Our measures of correctness, in combination with our measures of clarity, define the product indicators of the quality in our work products, which are the Office actions written by examiners that prosecute patent applications.  While how we measure clarity continues to be developed for metrics purposes, correctness is readily measured in our work products today.

We consider a quality patent to be one that is correctly issued in compliance with all the requirements of Title 35 as well as the relevant case law at the time of issuance.  Thus it follows that a statutorily compliant Office action, which are the framework of USPTO’s patent prosecution, includes all applicable rejections and in every asserted rejection, sufficient evidence to support a conclusion of unpatentability is provided.
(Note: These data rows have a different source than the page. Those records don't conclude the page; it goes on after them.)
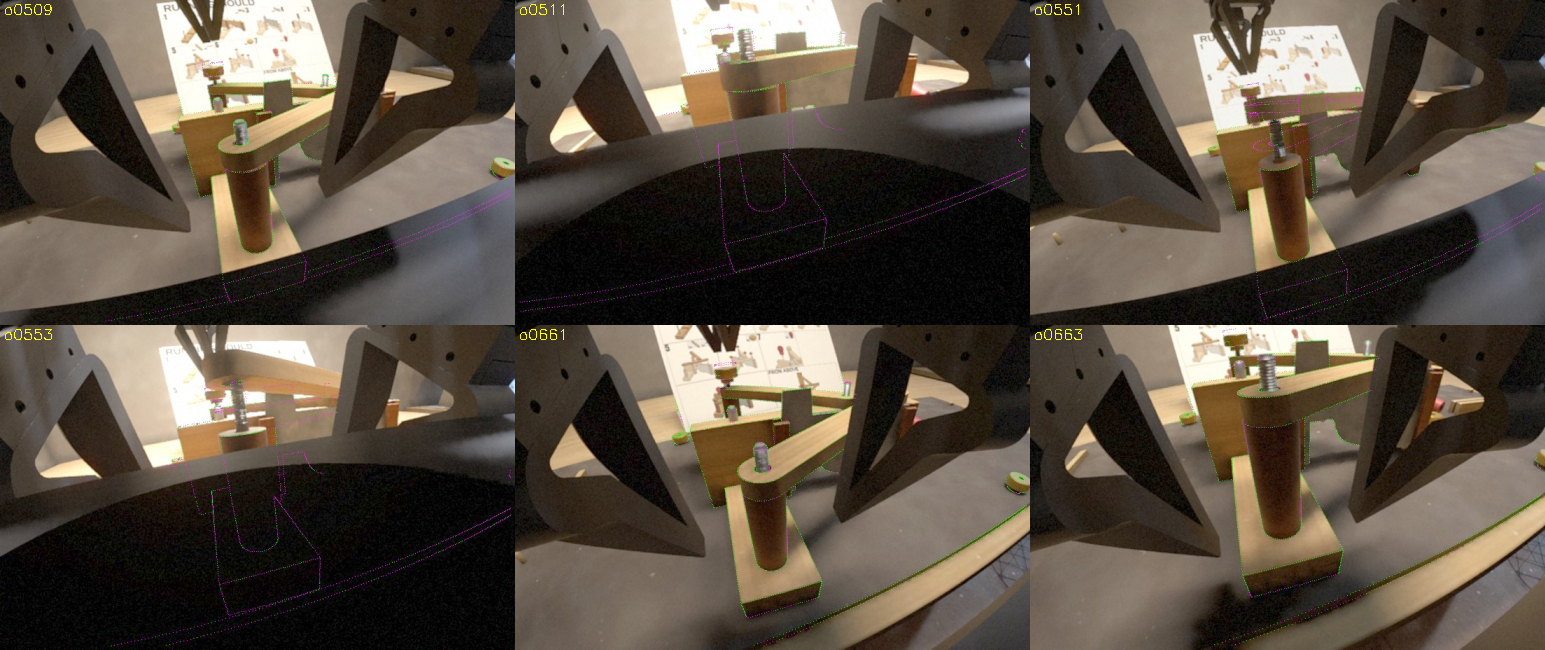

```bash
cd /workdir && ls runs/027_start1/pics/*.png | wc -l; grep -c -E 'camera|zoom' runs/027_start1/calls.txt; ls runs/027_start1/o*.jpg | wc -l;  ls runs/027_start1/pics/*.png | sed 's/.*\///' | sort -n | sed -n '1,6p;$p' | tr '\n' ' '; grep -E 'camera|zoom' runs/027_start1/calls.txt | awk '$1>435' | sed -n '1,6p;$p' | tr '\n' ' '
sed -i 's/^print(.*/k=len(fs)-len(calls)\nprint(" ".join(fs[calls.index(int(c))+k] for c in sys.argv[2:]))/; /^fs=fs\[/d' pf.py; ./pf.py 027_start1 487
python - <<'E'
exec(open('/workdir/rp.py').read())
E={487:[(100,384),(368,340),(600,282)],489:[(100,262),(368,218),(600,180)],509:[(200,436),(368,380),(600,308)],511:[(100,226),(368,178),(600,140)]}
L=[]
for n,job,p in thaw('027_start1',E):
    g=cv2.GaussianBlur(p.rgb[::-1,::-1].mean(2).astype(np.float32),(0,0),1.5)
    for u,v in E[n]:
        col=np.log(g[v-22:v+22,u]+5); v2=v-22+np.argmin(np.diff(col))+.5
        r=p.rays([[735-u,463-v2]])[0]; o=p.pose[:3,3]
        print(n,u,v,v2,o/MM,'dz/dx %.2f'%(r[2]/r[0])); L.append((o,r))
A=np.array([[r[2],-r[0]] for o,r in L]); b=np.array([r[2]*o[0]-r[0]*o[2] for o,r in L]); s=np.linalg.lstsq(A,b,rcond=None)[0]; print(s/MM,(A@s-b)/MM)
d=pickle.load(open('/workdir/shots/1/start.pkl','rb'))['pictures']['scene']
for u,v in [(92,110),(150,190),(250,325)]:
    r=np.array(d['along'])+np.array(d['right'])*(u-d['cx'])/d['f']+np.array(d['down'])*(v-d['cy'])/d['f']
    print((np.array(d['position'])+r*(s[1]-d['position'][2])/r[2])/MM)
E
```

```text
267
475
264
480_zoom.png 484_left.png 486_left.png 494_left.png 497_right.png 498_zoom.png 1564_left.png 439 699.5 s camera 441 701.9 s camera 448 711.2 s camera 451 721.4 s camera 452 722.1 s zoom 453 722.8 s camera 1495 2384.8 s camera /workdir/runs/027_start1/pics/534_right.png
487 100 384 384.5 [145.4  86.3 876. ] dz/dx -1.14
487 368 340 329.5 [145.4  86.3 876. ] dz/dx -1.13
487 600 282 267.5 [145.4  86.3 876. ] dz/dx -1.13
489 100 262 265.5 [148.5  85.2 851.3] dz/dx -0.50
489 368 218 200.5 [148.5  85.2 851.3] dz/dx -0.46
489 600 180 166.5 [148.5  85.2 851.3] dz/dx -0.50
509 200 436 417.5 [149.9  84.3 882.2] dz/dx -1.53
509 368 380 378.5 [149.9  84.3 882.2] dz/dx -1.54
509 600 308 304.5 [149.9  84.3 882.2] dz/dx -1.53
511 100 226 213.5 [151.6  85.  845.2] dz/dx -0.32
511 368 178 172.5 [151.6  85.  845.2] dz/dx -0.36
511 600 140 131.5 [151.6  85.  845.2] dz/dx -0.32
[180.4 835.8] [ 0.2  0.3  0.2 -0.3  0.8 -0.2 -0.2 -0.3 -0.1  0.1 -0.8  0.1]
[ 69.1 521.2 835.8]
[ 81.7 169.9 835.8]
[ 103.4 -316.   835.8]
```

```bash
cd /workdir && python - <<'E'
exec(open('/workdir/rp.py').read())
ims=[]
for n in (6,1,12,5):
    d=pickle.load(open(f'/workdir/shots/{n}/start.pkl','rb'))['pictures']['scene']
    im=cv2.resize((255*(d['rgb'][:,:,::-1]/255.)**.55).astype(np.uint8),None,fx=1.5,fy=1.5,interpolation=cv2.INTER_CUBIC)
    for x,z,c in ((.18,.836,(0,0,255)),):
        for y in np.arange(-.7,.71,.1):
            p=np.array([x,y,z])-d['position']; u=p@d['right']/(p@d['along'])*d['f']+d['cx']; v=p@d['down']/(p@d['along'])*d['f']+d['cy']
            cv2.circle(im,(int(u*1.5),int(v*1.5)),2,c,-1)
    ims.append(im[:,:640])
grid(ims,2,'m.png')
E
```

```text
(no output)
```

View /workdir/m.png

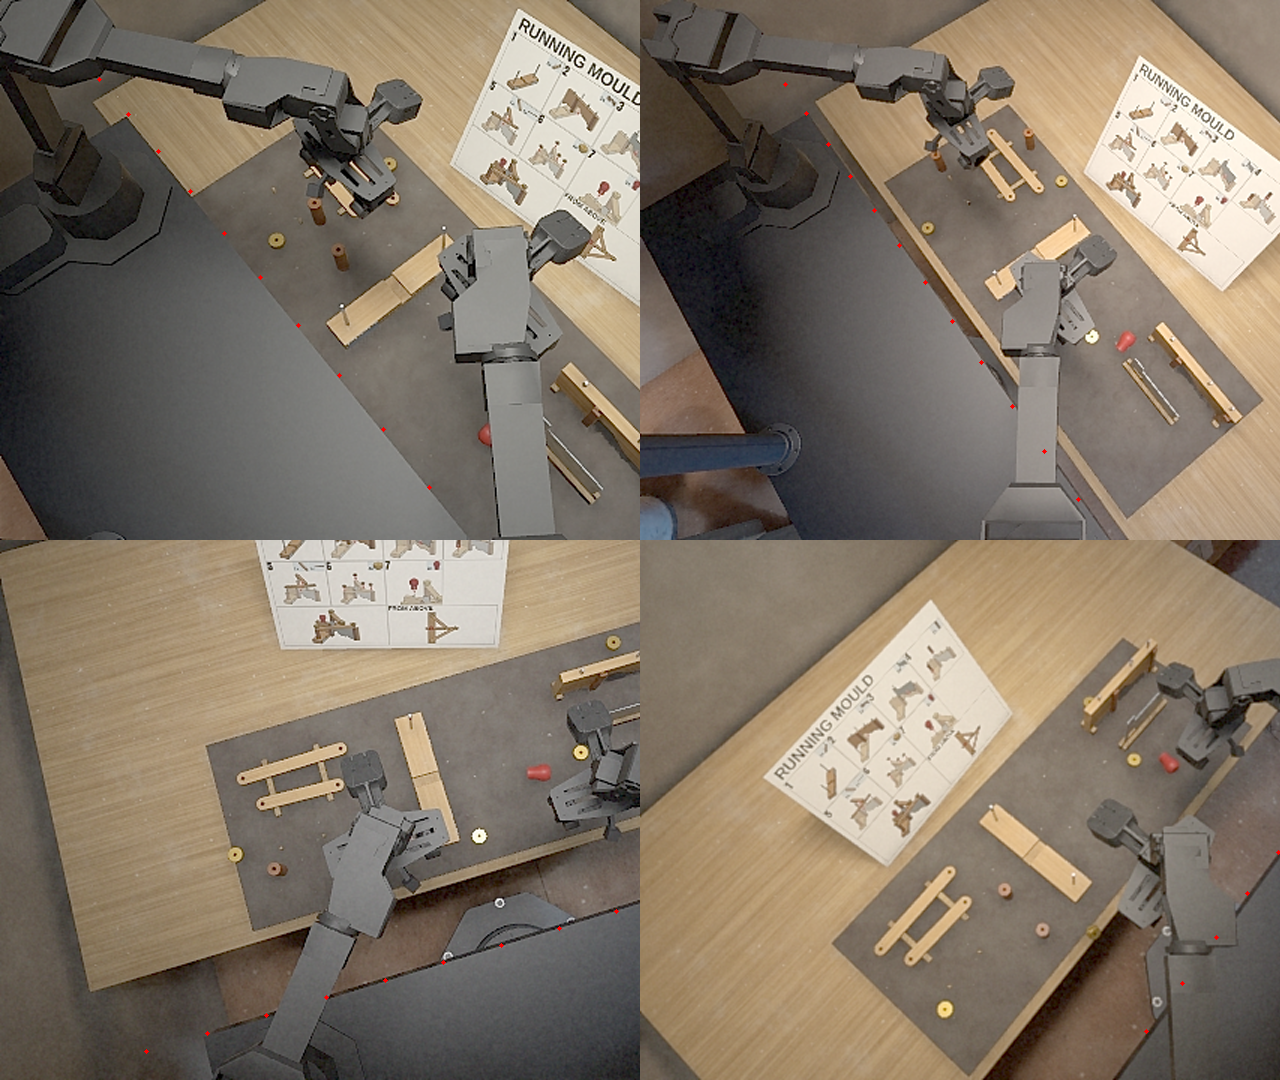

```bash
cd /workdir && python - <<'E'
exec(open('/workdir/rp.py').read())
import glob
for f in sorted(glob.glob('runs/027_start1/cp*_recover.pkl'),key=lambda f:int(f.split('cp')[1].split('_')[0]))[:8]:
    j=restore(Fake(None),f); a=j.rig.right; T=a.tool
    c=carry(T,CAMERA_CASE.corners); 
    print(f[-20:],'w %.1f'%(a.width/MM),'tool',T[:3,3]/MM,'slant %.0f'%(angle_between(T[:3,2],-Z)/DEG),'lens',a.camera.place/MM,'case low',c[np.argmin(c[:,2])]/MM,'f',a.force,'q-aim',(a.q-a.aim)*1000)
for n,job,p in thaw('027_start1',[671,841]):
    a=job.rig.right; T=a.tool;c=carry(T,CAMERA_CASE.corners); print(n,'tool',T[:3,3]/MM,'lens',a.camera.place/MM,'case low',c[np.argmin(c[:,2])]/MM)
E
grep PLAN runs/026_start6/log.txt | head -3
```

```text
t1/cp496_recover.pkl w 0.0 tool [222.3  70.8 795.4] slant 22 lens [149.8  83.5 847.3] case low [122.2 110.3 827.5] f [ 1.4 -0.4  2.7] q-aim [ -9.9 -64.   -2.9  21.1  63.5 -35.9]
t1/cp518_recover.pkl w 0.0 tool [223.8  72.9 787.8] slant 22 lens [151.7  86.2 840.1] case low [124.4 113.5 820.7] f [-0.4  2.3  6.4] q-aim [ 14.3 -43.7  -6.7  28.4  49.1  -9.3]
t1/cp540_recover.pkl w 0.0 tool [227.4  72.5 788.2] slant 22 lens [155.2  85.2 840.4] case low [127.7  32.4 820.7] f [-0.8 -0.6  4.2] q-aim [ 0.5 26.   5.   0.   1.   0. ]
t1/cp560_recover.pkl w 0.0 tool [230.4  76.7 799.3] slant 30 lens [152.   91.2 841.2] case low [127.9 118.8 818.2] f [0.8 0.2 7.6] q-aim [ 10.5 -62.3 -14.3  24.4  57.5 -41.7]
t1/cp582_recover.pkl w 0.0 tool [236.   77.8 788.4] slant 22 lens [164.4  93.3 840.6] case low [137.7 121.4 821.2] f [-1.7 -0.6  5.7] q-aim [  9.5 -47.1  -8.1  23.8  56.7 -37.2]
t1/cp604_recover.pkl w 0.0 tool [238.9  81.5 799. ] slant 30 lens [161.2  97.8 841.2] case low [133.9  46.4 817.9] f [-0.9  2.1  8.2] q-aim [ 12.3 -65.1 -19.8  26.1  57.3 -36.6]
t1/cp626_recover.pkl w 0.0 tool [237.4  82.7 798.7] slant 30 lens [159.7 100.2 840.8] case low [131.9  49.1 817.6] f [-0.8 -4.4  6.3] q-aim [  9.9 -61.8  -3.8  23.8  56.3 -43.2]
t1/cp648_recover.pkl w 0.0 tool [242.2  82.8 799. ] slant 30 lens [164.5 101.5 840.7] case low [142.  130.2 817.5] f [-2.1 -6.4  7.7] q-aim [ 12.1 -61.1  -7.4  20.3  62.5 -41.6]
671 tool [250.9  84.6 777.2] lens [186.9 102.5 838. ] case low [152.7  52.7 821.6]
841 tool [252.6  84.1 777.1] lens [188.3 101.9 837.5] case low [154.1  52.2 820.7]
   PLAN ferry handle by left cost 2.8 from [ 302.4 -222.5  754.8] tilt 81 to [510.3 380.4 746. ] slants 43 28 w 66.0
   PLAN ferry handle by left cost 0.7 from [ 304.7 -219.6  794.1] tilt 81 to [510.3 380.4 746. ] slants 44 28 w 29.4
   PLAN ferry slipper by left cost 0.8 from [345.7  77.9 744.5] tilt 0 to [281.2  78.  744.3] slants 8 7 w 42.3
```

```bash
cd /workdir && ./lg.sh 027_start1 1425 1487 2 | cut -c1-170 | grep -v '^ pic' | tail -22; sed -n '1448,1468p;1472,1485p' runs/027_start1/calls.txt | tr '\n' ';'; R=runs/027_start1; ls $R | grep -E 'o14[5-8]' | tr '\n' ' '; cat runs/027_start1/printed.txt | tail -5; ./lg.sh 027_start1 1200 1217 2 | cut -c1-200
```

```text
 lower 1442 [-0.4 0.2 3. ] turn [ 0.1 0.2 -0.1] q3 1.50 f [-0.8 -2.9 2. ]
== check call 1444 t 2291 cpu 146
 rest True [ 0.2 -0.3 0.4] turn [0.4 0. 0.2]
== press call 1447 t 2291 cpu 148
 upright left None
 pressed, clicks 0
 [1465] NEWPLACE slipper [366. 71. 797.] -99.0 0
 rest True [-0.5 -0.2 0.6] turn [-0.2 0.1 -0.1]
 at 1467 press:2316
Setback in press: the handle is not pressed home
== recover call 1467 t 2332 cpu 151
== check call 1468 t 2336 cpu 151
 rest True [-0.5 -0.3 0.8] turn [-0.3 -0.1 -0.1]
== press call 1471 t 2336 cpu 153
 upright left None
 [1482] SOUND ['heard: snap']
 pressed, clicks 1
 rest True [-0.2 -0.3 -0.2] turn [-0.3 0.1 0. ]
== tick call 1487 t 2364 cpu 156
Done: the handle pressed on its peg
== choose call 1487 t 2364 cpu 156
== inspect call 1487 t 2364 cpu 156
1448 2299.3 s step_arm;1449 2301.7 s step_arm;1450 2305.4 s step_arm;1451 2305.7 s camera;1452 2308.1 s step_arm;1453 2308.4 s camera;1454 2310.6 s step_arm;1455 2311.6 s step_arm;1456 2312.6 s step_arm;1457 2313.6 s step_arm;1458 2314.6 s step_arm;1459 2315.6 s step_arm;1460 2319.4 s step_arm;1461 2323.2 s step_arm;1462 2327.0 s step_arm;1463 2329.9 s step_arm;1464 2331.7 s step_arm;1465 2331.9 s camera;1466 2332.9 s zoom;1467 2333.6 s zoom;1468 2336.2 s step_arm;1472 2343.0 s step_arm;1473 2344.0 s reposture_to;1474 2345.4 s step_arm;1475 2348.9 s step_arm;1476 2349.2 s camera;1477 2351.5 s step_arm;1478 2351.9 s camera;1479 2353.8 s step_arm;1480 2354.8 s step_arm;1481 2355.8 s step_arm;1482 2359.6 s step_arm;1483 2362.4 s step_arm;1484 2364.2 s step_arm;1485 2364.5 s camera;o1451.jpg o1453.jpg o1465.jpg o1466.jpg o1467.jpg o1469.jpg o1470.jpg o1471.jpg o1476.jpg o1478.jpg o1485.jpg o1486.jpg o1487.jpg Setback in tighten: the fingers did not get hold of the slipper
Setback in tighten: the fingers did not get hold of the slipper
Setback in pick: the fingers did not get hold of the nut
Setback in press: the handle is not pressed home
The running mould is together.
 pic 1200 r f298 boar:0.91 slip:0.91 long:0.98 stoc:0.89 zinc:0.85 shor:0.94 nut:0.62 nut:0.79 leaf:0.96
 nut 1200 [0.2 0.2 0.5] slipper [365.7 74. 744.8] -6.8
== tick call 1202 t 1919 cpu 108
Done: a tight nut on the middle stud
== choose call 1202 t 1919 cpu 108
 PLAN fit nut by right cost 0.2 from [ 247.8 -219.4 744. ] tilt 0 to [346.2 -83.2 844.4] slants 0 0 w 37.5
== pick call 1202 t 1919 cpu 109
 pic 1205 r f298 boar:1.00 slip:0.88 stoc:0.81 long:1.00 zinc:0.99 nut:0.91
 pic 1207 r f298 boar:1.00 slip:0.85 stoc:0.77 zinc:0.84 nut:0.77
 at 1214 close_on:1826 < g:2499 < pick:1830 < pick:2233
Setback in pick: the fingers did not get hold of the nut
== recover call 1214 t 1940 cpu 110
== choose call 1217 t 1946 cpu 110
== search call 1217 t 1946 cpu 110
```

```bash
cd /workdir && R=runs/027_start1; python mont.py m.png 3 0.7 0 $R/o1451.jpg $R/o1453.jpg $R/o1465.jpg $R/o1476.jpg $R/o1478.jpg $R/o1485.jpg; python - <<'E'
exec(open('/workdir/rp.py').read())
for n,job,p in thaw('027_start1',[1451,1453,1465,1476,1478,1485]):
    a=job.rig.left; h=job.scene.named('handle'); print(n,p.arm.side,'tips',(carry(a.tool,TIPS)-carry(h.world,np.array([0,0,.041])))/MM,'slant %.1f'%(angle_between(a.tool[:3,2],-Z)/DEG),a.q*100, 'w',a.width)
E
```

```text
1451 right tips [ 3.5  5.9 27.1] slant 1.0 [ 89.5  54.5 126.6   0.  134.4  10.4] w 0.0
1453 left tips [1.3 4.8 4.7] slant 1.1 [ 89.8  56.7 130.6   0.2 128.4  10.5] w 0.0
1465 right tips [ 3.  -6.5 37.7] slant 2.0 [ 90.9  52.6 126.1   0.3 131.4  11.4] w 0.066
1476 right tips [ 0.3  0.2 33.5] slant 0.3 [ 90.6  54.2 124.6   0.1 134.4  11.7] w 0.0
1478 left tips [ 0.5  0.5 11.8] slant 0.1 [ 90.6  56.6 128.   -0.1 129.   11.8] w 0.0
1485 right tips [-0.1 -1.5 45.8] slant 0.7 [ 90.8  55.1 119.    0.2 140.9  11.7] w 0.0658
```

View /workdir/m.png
Our correctness measures provide statutory compliance rates for 35 U.S.C. 101, 35 U.S.C. 112, 35 U.S.C. 102, and 35 U.S.C. 103.  We quantitate these measures using data from reviews on randomly-selected Office actions conducted by the Office of Patent Quality, OPQA, using the Master Review FormMRF.  Office actions of various types (non-final rejections, final rejections, and allowances) are considered from all technologies.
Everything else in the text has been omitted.